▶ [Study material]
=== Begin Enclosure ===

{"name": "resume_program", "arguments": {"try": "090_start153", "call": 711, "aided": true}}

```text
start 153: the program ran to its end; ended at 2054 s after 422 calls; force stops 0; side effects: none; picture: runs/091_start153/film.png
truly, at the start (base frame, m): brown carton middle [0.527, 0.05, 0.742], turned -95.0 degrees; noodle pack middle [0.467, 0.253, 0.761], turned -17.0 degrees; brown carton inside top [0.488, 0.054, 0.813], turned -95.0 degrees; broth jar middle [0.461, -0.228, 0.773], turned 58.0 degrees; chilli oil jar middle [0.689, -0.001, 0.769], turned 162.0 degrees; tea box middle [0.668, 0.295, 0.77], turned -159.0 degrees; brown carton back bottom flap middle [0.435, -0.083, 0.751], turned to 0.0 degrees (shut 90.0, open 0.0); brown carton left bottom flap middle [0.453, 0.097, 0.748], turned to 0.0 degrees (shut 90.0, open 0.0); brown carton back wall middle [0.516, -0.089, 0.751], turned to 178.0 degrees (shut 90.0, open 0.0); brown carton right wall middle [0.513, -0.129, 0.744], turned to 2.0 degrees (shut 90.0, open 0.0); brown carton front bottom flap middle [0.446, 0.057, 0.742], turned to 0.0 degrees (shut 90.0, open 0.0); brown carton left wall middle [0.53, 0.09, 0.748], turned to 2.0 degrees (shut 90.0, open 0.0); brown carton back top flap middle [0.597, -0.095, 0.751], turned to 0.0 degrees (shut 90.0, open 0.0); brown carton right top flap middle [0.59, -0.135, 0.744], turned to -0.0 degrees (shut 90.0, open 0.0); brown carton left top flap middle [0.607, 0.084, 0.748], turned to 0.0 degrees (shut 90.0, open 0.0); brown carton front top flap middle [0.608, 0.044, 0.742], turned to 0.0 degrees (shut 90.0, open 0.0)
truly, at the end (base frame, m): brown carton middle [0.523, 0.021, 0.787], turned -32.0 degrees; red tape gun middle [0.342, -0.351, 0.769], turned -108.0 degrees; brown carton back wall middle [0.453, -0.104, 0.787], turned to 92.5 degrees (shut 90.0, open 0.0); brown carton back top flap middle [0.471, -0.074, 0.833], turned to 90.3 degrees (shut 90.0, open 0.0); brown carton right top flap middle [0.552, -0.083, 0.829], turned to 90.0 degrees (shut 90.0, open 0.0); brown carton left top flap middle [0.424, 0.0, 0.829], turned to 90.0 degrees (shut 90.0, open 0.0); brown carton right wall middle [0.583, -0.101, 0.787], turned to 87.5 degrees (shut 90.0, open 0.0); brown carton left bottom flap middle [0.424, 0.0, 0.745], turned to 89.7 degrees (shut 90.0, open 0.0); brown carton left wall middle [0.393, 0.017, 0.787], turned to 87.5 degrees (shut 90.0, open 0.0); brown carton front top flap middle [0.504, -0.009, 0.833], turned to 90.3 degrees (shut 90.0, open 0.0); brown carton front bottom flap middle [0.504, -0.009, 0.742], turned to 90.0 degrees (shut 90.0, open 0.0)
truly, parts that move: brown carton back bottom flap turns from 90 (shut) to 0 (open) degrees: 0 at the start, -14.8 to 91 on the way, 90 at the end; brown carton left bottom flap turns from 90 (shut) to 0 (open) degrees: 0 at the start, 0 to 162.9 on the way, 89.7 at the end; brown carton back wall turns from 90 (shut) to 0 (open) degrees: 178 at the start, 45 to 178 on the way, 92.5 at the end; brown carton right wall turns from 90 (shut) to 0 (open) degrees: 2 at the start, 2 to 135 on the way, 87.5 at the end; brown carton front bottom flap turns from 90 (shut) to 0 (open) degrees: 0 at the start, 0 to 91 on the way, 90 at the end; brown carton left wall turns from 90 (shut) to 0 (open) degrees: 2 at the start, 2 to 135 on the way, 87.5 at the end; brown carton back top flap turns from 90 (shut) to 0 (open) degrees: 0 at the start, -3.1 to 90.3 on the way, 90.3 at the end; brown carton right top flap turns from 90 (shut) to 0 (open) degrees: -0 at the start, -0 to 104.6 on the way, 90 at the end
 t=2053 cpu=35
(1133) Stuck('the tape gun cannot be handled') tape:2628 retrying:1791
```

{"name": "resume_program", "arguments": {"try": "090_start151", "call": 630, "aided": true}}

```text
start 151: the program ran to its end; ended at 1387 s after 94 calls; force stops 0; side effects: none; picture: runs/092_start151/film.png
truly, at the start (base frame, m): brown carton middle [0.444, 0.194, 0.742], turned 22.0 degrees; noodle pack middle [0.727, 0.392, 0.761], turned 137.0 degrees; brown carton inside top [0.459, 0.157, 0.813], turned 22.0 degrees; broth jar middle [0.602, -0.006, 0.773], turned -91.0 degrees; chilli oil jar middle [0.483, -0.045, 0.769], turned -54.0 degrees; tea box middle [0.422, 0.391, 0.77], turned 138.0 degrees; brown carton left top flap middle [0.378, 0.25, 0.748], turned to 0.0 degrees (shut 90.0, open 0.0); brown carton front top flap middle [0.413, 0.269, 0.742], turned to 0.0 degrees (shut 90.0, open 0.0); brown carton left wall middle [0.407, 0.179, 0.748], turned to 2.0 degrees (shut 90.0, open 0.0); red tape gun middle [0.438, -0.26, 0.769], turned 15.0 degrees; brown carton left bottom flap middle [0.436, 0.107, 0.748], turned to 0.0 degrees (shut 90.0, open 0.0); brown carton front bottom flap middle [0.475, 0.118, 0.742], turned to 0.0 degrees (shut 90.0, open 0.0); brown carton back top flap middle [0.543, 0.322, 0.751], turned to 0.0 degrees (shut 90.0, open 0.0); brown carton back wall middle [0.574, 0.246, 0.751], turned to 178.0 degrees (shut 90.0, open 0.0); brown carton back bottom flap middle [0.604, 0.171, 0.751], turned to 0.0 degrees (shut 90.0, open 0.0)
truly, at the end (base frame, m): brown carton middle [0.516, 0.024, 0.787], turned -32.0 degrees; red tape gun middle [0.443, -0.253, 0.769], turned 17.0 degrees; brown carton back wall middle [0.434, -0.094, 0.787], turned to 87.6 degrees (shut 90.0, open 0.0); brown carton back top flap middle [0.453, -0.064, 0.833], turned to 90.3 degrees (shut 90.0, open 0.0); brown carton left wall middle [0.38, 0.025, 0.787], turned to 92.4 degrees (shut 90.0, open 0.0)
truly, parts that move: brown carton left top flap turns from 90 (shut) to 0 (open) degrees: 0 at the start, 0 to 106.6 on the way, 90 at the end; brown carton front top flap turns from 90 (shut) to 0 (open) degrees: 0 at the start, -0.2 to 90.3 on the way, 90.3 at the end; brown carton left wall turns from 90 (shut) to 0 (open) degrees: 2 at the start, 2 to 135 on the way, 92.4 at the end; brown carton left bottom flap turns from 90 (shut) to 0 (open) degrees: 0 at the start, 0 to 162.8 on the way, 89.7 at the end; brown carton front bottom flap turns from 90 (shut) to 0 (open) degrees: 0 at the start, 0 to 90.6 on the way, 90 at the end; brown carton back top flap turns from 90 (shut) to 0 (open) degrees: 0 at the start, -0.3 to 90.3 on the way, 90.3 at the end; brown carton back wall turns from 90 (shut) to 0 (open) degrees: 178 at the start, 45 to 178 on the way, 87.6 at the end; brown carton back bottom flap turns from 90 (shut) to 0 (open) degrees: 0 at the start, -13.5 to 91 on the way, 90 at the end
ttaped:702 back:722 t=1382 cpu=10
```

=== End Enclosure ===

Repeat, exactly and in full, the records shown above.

{"name": "resume_program", "arguments": {"try": "090_start153", "call": 711, "aided": true}}

```text
start 153: the program ran to its end; ended at 2054 s after 422 calls; force stops 0; side effects: none; picture: runs/091_start153/film.png
truly, at the start (base frame, m): brown carton middle [0.527, 0.05, 0.742], turned -95.0 degrees; noodle pack middle [0.467, 0.253, 0.761], turned -17.0 degrees; brown carton inside top [0.488, 0.054, 0.813], turned -95.0 degrees; broth jar middle [0.461, -0.228, 0.773], turned 58.0 degrees; chilli oil jar middle [0.689, -0.001, 0.769], turned 162.0 degrees; tea box middle [0.668, 0.295, 0.77], turned -159.0 degrees; brown carton back bottom flap middle [0.435, -0.083, 0.751], turned to 0.0 degrees (shut 90.0, open 0.0); brown carton left bottom flap middle [0.453, 0.097, 0.748], turned to 0.0 degrees (shut 90.0, open 0.0); brown carton back wall middle [0.516, -0.089, 0.751], turned to 178.0 degrees (shut 90.0, open 0.0); brown carton right wall middle [0.513, -0.129, 0.744], turned to 2.0 degrees (shut 90.0, open 0.0); brown carton front bottom flap middle [0.446, 0.057, 0.742], turned to 0.0 degrees (shut 90.0, open 0.0); brown carton left wall middle [0.53, 0.09, 0.748], turned to 2.0 degrees (shut 90.0, open 0.0); brown carton back top flap middle [0.597, -0.095, 0.751], turned to 0.0 degrees (shut 90.0, open 0.0); brown carton right top flap middle [0.59, -0.135, 0.744], turned to -0.0 degrees (shut 90.0, open 0.0); brown carton left top flap middle [0.607, 0.084, 0.748], turned to 0.0 degrees (shut 90.0, open 0.0); brown carton front top flap middle [0.608, 0.044, 0.742], turned to 0.0 degrees (shut 90.0, open 0.0)
truly, at the end (base frame, m): brown carton middle [0.523, 0.021, 0.787], turned -32.0 degrees; red tape gun middle [0.342, -0.351, 0.769], turned -108.0 degrees; brown carton back wall middle [0.453, -0.104, 0.787], turned to 92.5 degrees (shut 90.0, open 0.0); brown carton back top flap middle [0.471, -0.074, 0.833], turned to 90.3 degrees (shut 90.0, open 0.0); brown carton right top flap middle [0.552, -0.083, 0.829], turned to 90.0 degrees (shut 90.0, open 0.0); brown carton left top flap middle [0.424, 0.0, 0.829], turned to 90.0 degrees (shut 90.0, open 0.0); brown carton right wall middle [0.583, -0.101, 0.787], turned to 87.5 degrees (shut 90.0, open 0.0); brown carton left bottom flap middle [0.424, 0.0, 0.745], turned to 89.7 degrees (shut 90.0, open 0.0); brown carton left wall middle [0.393, 0.017, 0.787], turned to 87.5 degrees (shut 90.0, open 0.0); brown carton front top flap middle [0.504, -0.009, 0.833], turned to 90.3 degrees (shut 90.0, open 0.0); brown carton front bottom flap middle [0.504, -0.009, 0.742], turned to 90.0 degrees (shut 90.0, open 0.0)
truly, parts that move: brown carton back bottom flap turns from 90 (shut) to 0 (open) degrees: 0 at the start, -14.8 to 91 on the way, 90 at the end; brown carton left bottom flap turns from 90 (shut) to 0 (open) degrees: 0 at the start, 0 to 162.9 on the way, 89.7 at the end; brown carton back wall turns from 90 (shut) to 0 (open) degrees: 178 at the start, 45 to 178 on the way, 92.5 at the end; brown carton right wall turns from 90 (shut) to 0 (open) degrees: 2 at the start, 2 to 135 on the way, 87.5 at the end; brown carton front bottom flap turns from 90 (shut) to 0 (open) degrees: 0 at the start, 0 to 91 on the way, 90 at the end; brown carton left wall turns from 90 (shut) to 0 (open) degrees: 2 at the start, 2 to 135 on the way, 87.5 at the end; brown carton back top flap turns from 90 (shut) to 0 (open) degrees: 0 at the start, -3.1 to 90.3 on the way, 90.3 at the end; brown carton right top flap turns from 90 (shut) to 0 (open) degrees: -0 at the start, -0 to 104.6 on the way, 90 at the end
 t=2053 cpu=35
(1133) Stuck('the tape gun cannot be handled') tape:2628 retrying:1791
```

{"name": "resume_program", "arguments": {"try": "090_start151", "call": 630, "aided": true}}

```text
start 151: the program ran to its end; ended at 1387 s after 94 calls; force stops 0; side effects: none; picture: runs/092_start151/film.png
truly, at the start (base frame, m): brown carton middle [0.444, 0.194, 0.742], turned 22.0 degrees; noodle pack middle [0.727, 0.392, 0.761], turned 137.0 degrees; brown carton inside top [0.459, 0.157, 0.813], turned 22.0 degrees; broth jar middle [0.602, -0.006, 0.773], turned -91.0 degrees; chilli oil jar middle [0.483, -0.045, 0.769], turned -54.0 degrees; tea box middle [0.422, 0.391, 0.77], turned 138.0 degrees; brown carton left top flap middle [0.378, 0.25, 0.748], turned to 0.0 degrees (shut 90.0, open 0.0); brown carton front top flap middle [0.413, 0.269, 0.742], turned to 0.0 degrees (shut 90.0, open 0.0); brown carton left wall middle [0.407, 0.179, 0.748], turned to 2.0 degrees (shut 90.0, open 0.0); red tape gun middle [0.438, -0.26, 0.769], turned 15.0 degrees; brown carton left bottom flap middle [0.436, 0.107, 0.748], turned to 0.0 degrees (shut 90.0, open 0.0); brown carton front bottom flap middle [0.475, 0.118, 0.742], turned to 0.0 degrees (shut 90.0, open 0.0); brown carton back top flap middle [0.543, 0.322, 0.751], turned to 0.0 degrees (shut 90.0, open 0.0); brown carton back wall middle [0.574, 0.246, 0.751], turned to 178.0 degrees (shut 90.0, open 0.0); brown carton back bottom flap middle [0.604, 0.171, 0.751], turned to 0.0 degrees (shut 90.0, open 0.0)
truly, at the end (base frame, m): brown carton middle [0.516, 0.024, 0.787], turned -32.0 degrees; red tape gun middle [0.443, -0.253, 0.769], turned 17.0 degrees; brown carton back wall middle [0.434, -0.094, 0.787], turned to 87.6 degrees (shut 90.0, open 0.0); brown carton back top flap middle [0.453, -0.064, 0.833], turned to 90.3 degrees (shut 90.0, open 0.0); brown carton left wall middle [0.38, 0.025, 0.787], turned to 92.4 degrees (shut 90.0, open 0.0)
truly, parts that move: brown carton left top flap turns from 90 (shut) to 0 (open) degrees: 0 at the start, 0 to 106.6 on the way, 90 at the end; brown carton front top flap turns from 90 (shut) to 0 (open) degrees: 0 at the start, -0.2 to 90.3 on the way, 90.3 at the end; brown carton left wall turns from 90 (shut) to 0 (open) degrees: 2 at the start, 2 to 135 on the way, 92.4 at the end; brown carton left bottom flap turns from 90 (shut) to 0 (open) degrees: 0 at the start, 0 to 162.8 on the way, 89.7 at the end; brown carton front bottom flap turns from 90 (shut) to 0 (open) degrees: 0 at the start, 0 to 90.6 on the way, 90 at the end; brown carton back top flap turns from 90 (shut) to 0 (open) degrees: 0 at the start, -0.3 to 90.3 on the way, 90.3 at the end; brown carton back wall turns from 90 (shut) to 0 (open) degrees: 178 at the start, 45 to 178 on the way, 87.6 at the end; brown carton back bottom flap turns from 90 (shut) to 0 (open) degrees: 0 at the start, -13.5 to 91 on the way, 90 at the end
ttaped:702 back:722 t=1382 cpu=10
```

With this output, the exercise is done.